Seroquel XI: Through a Glass Darkly

Written By: 1 Boring Old Man
 
Posted on Monday 14 February 2011
 
The availability of the story of Seroquel‘s trip to market is fortuitous in that it came in the early days of the Internet and widespread use of email. The html driven WorldWideWeb was introduced in 1994, and by the period in question [1996-1997] was quite the rage in corporate life. I doubt Zeneca‘s staff realized how much of their communication would end up in the public domain [I'd bet that today's wheelings and dealings are done in evaporative media like phone calls or face-to-face]. There are several archives of  unsealed court documents that open the windows into the dark side of the Pharmaceutical industry and the Physicians who play on that playground – heavily populated with Psychiatrists:
Most of the really outrageous stuff comes after the period I’ve been investigating, after Seroquel is on the market. So many threads! Damage control, spinning [or denying] weight gain and diabetes, extending their targeted population to mania, then bipolar disorders, then depression, etc. It’s a story of a corporate culture that has no connection with the impact of their decisions on their  patients  customers, dealing with a large segment of a medical specialty that has equally lost its way.
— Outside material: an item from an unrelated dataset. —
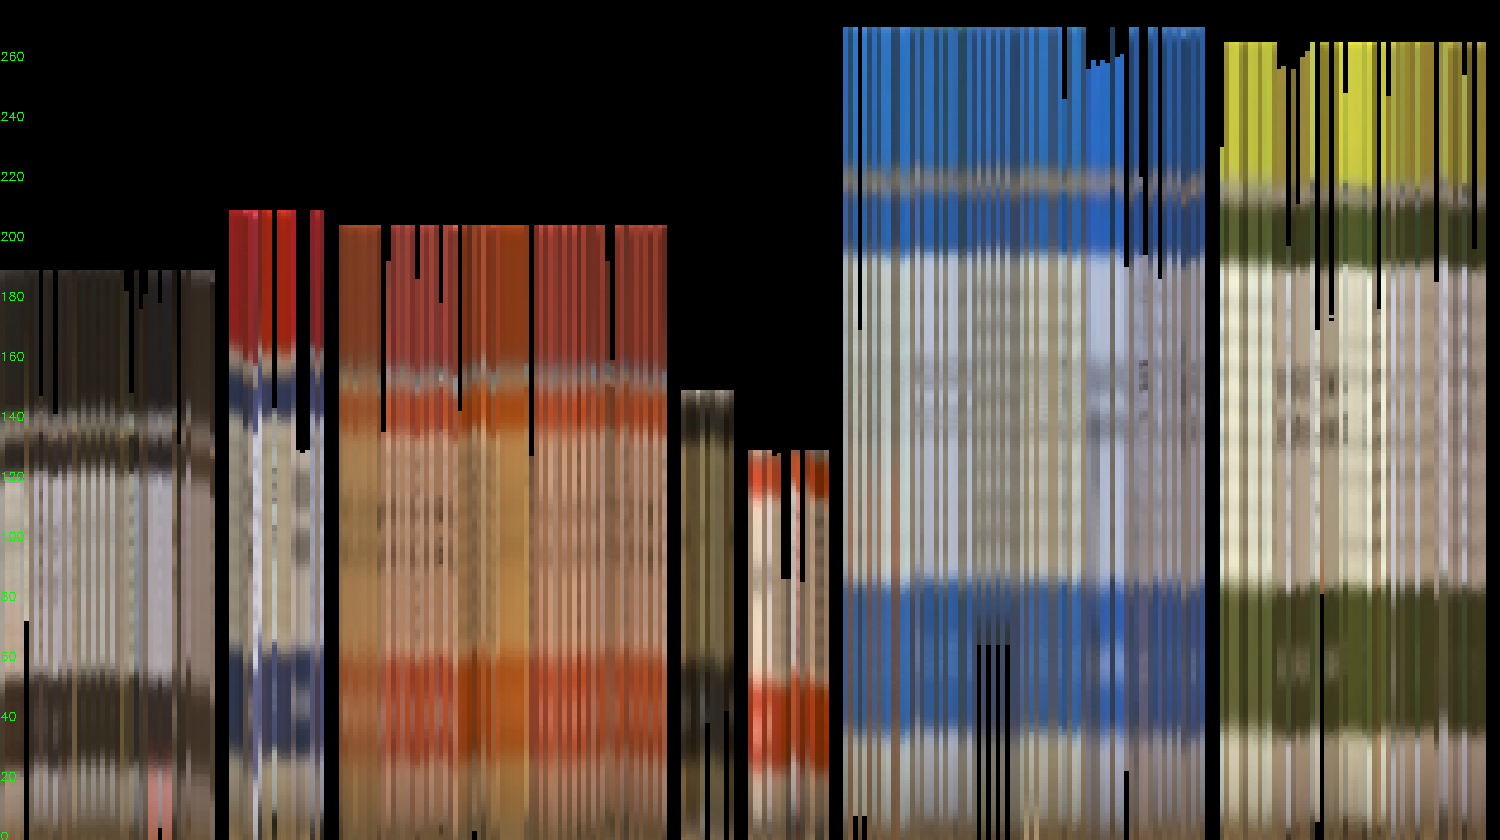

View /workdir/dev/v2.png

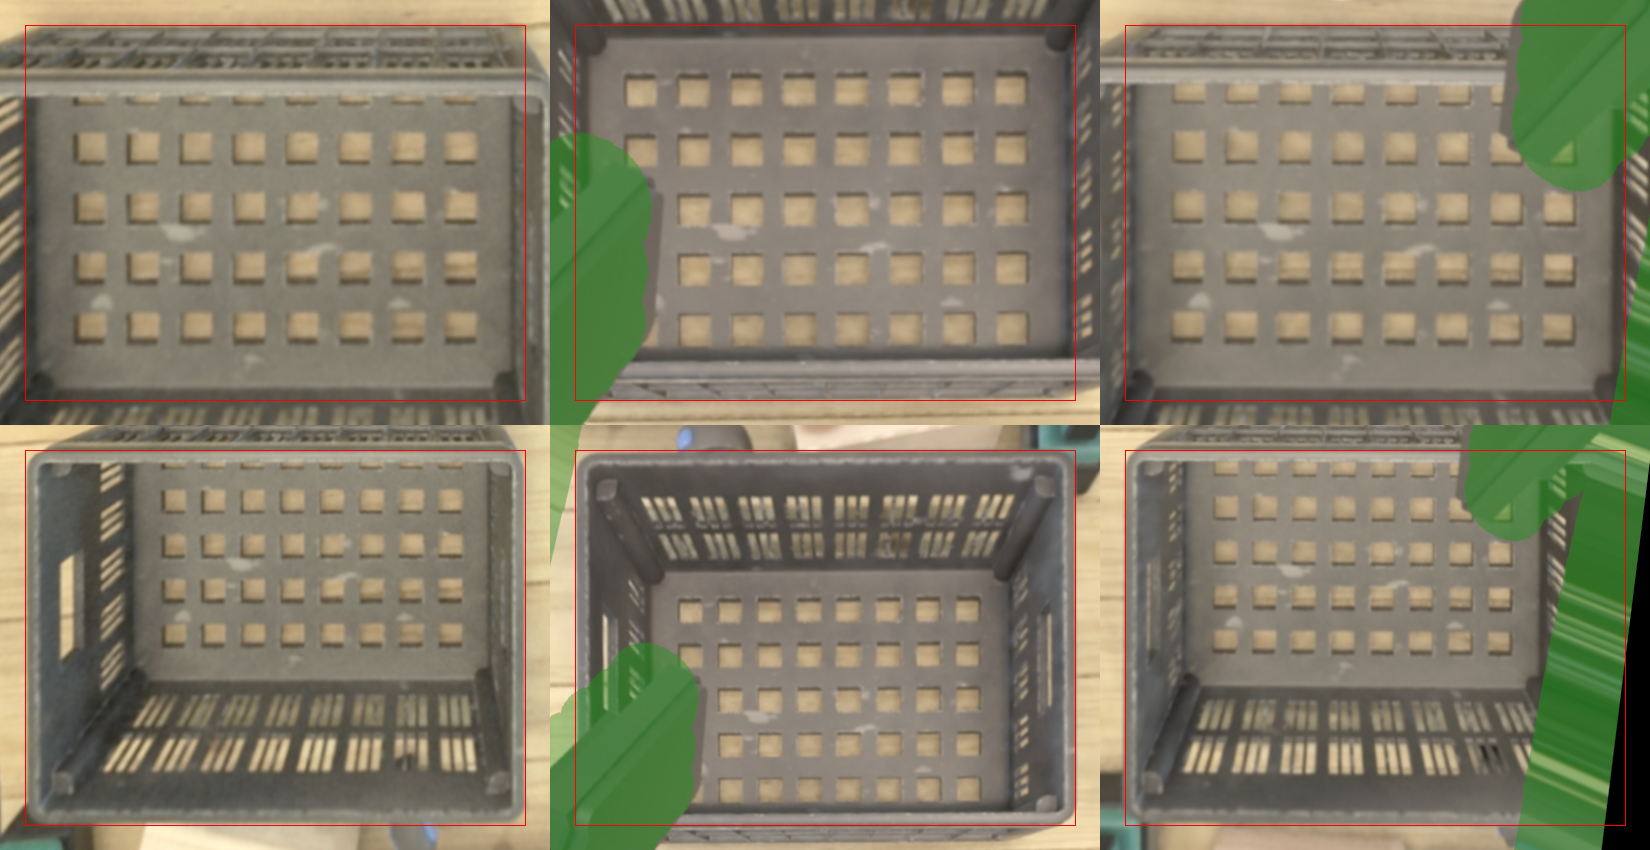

This email from around the time Seroquel was approved exemplifies the depth of the plunge. It was a response to an investigator’s request for funding:
I’ve already posted the famous email congratulating Dr. Lisa Arvanitis’ "’smoke and Mirrors’ job" in obfuscating the weight gain data in the Trial 0015 report to the F.D.A. [and as the author of the published reports]. And there was Dr. Arvanitis’ own email musing about how to spin and muddle data so the Sales Reps could downplay weight gain. Unposted is this thread where they’re debating about burying Trial 0015 altogether [which they did]. I’ll just post one more. It’s Dr. Arvanitis again, a memo explaining how she’s going to spin Trial 0015 to the investigators who actually did the study to explain its disappearance. It’s a conscious lie:
I think the reason I keep picking Dr. Lisa Arvanitis’ communications is that though they’re nowhere near the most devious or the diciest, she was the Physician in charge of the Seroquel project at Zeneca. She shepherded the drug all the way through, wrote [?] the papers, wrote-up the "cursed" Trial 0015, buried it. And I can find no place where it seemed to dawn on her that they had a dog of a drug – a weak antipsychotic that makes patients gain a lot of weight and sometimes develop Diabetes, something dangerous. In this Memo, she doesn’t seem to register that she’s becoming a part of what’s wrong in the world. Even though she was the physician in charge, she was as much a part of the Sales and Marketing department as anyone else – even before they made it official. I doubt this was what the little girl Lisa thought about when she dreamed of being a doctor as a child, but she took to it like a duck takes to water.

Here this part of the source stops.